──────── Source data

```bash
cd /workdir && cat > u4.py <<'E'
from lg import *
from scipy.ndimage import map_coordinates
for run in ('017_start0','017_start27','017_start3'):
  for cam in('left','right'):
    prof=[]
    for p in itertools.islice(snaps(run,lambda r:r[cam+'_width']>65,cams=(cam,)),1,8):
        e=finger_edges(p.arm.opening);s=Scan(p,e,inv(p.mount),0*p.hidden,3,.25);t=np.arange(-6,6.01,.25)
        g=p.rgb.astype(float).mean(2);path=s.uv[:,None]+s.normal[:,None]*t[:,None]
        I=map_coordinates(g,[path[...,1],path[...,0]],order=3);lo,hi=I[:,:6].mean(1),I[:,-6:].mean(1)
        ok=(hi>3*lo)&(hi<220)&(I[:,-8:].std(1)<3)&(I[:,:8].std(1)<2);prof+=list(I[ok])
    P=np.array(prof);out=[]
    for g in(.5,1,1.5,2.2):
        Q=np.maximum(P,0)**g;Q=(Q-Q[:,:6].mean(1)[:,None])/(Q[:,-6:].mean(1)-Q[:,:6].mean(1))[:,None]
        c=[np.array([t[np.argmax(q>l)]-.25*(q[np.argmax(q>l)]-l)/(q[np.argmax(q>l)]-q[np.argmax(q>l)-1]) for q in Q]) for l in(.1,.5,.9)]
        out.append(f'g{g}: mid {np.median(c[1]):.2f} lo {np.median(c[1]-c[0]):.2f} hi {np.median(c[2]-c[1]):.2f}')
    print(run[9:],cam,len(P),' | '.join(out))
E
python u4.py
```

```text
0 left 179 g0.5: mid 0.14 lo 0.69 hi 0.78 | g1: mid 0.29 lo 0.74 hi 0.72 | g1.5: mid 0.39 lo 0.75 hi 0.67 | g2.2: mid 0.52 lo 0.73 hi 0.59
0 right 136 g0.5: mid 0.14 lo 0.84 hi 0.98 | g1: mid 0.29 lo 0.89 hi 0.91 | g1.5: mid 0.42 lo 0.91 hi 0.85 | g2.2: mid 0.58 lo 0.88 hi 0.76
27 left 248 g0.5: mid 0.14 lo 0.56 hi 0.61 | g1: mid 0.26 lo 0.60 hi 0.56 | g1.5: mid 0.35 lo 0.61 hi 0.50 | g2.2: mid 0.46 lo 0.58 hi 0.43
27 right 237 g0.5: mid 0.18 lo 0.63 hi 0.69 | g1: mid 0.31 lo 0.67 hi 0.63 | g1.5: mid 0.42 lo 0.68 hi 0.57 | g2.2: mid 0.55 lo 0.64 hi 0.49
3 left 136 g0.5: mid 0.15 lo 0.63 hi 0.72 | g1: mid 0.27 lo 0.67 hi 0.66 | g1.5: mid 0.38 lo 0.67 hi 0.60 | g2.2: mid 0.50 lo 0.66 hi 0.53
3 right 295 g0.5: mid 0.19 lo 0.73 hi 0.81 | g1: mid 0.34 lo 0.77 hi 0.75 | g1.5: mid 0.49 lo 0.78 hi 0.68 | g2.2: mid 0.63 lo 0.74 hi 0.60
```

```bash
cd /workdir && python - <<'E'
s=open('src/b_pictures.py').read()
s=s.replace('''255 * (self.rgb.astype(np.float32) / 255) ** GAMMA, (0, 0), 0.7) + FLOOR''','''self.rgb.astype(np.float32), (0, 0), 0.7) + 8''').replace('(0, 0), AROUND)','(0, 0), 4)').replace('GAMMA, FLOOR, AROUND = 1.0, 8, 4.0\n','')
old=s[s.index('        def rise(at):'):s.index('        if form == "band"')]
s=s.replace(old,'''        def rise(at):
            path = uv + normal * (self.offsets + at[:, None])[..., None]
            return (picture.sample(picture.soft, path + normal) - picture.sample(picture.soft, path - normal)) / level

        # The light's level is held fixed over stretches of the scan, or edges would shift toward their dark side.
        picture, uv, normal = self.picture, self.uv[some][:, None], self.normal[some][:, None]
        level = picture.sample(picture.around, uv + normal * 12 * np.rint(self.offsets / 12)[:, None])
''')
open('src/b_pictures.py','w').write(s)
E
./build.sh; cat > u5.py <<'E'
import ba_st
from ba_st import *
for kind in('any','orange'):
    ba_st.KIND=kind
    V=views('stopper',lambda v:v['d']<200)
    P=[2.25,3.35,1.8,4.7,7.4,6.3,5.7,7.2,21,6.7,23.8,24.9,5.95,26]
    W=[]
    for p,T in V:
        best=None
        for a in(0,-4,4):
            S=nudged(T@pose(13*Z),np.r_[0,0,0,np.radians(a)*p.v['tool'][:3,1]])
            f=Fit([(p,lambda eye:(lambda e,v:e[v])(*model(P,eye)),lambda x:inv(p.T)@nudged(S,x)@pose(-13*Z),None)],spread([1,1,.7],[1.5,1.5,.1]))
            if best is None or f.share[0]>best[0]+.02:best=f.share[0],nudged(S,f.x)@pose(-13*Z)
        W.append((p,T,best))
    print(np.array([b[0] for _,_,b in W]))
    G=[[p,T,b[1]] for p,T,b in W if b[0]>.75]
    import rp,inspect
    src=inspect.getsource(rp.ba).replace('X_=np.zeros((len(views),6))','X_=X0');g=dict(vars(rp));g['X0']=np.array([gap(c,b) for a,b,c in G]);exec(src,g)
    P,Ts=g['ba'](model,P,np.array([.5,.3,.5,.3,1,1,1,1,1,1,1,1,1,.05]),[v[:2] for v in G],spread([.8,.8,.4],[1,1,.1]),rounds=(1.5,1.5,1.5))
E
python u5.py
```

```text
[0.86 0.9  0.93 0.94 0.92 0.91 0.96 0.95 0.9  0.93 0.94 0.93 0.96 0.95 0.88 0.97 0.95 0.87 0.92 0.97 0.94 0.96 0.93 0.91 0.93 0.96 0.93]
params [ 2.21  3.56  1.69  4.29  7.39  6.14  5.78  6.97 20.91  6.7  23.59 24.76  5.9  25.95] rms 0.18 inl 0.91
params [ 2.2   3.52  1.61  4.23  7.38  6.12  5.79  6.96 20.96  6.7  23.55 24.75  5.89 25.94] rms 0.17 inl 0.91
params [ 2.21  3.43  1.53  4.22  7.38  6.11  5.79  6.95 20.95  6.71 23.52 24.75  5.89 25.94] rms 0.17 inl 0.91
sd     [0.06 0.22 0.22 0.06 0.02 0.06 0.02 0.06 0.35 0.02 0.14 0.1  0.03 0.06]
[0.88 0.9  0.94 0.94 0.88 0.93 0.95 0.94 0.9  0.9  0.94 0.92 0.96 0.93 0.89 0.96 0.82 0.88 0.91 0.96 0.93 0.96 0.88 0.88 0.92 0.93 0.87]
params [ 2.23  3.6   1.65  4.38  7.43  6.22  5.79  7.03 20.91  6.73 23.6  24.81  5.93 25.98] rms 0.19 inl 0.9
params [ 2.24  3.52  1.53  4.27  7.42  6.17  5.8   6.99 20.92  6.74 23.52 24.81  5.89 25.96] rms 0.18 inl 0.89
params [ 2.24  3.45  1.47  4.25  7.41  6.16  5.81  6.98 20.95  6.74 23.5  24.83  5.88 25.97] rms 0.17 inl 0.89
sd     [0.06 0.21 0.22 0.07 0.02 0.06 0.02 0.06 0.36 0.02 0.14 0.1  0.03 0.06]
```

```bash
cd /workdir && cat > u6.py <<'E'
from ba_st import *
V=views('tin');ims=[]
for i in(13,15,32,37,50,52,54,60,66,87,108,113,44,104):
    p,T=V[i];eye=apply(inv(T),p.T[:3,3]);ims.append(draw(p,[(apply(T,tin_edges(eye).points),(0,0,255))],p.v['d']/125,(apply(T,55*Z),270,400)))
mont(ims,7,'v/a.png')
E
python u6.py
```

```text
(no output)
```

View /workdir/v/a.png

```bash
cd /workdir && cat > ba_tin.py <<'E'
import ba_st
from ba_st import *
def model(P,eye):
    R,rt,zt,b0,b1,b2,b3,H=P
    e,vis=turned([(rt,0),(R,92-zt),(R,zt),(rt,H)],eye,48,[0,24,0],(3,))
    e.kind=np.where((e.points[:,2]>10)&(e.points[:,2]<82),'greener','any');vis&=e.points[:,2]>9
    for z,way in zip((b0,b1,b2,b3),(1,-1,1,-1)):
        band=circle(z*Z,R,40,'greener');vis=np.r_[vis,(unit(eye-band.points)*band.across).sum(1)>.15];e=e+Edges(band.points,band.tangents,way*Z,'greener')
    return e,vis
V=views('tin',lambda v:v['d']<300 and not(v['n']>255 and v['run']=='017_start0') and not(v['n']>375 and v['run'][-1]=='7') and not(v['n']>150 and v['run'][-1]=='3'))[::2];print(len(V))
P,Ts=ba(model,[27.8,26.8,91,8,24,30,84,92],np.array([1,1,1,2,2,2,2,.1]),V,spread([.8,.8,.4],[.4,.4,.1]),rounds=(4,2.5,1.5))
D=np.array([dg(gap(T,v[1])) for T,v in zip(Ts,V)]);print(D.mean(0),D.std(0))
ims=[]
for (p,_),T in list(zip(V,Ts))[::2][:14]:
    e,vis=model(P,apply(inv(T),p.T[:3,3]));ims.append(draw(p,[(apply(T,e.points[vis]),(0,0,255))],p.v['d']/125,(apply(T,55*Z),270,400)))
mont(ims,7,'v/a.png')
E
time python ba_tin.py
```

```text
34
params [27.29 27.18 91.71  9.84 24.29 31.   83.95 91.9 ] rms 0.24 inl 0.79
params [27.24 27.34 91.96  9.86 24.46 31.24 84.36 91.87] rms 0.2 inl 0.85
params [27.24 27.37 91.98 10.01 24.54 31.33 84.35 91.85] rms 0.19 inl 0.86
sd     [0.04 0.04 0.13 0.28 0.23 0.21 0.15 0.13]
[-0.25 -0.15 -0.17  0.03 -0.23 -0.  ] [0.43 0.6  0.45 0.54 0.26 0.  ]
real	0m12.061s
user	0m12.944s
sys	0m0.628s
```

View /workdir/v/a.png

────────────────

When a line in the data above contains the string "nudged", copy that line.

            S=nudged(T@pose(13*Z),np.r_[0,0,0,np.radians(a)*p.v['tool'][:3,1]])
            f=Fit([(p,lambda eye:(lambda e,v:e[v])(*model(P,eye)),lambda x:inv(p.T)@nudged(S,x)@pose(-13*Z),None)],spread([1,1,.7],[1.5,1.5,.1]))
            if best is None or f.share[0]>best[0]+.02:best=f.share[0],nudged(S,f.x)@pose(-13*Z)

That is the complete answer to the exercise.